Background: Periprosthetic joint infection (PJI) is one of the most devastating complications following total hip arthroplasty. The purposes of this study were to determine risk factors for PJI after primary total hip arthroplasty for osteoarthritis using a Canadian population-based database collected over 15 years and to determine the incidence of PJI, the time to PJI following primary total hip arthroplasty, and whether the PJI rate had changed over 15 years.
The Journal of Bone and Joint Surgery; March 18, 2020; 102 (6): 503
Risk Factors for Periprosthetic Joint Infection Following Primary Total Hip ArthroplastyThe McMaster Arthroplasty Collaborative (MAC)
Methods: We performed a population-based cohort study using linked administrative databases in Ontario. We included all primary total hip arthroplasties performed for osteoarthritis in patients who were ≥55 years of age. We used a Cox proportional hazards model to analyze the effect of surgical and patient factors on the risk of developing PJI. We calculated 1, 2, 5, and 10-year PJI rates. We used the Cochran-Armitage test to assess the evidence of trends in PJI rates over time.
Results: A total of 100,674 patients who were ≥55 years of age underwent a primary total hip arthroplasty for osteoarthritis. The cumulative incidence for PJI at 15 years was 1.44% (95% confidence interval [CI], 1.38% to 1.50%). Risk factors associated with the development of PJI include male sex (hazard ratio [HR], 1.43 [95% CI, 1.30 to 1.51]), type-2 diabetes mellitus (HR, 1.51 [95% CI, 1.31 to 1.70]), and being discharged to convalescent care (HR, 1.36 [95% CI, 1.05 to 1.77]). Sixty-two percent of PJI cases occurred within 2 years after the surgical procedure and 98% occurred within 10 years. The rate of PJI following primary total hip arthroplasty did not change over the 15 years of our study period.

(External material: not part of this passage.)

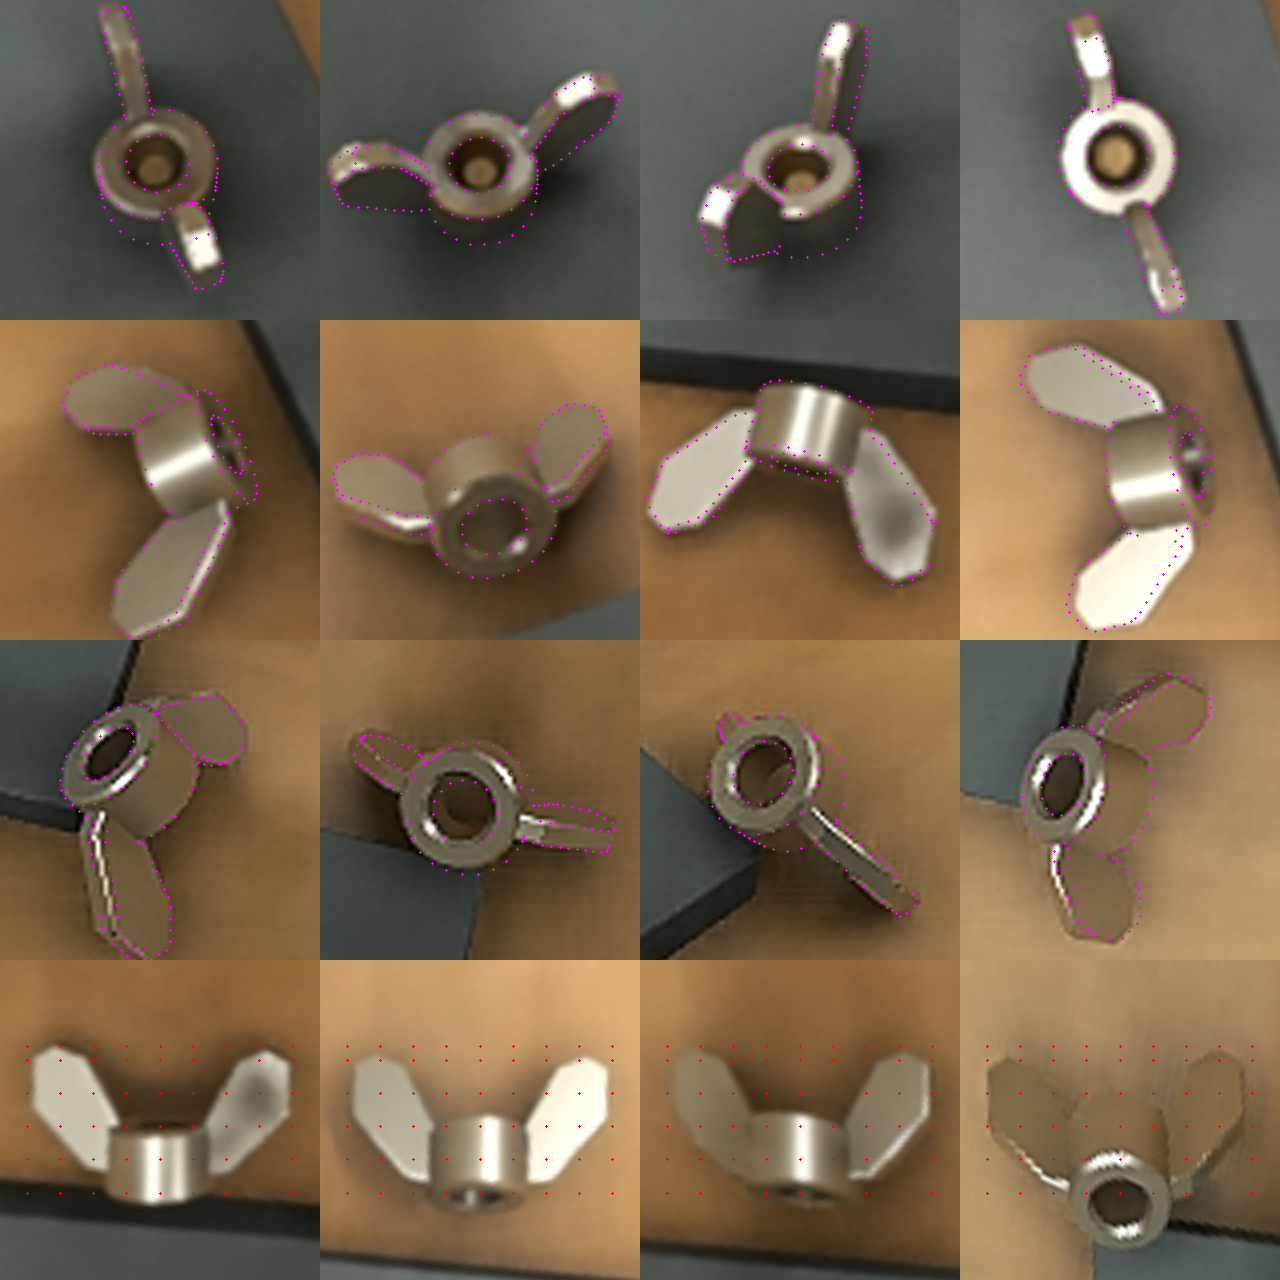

Conclusions: The risk of developing PJI following primary total hip arthroplasty did not change in 15 years, despite improvements in other arthroplasty outcomes. Male sex, type-2 diabetes mellitus, and discharge to convalescent care were associated with an increased risk of PJI. The surgical approach, income quintile, and use of bone-grafting or cement were not significantly associated with increased risk of infection in our cohort.
Level of Evidence: Prognostic Level III. See Instructions for Authors for a complete description of levels of evidence.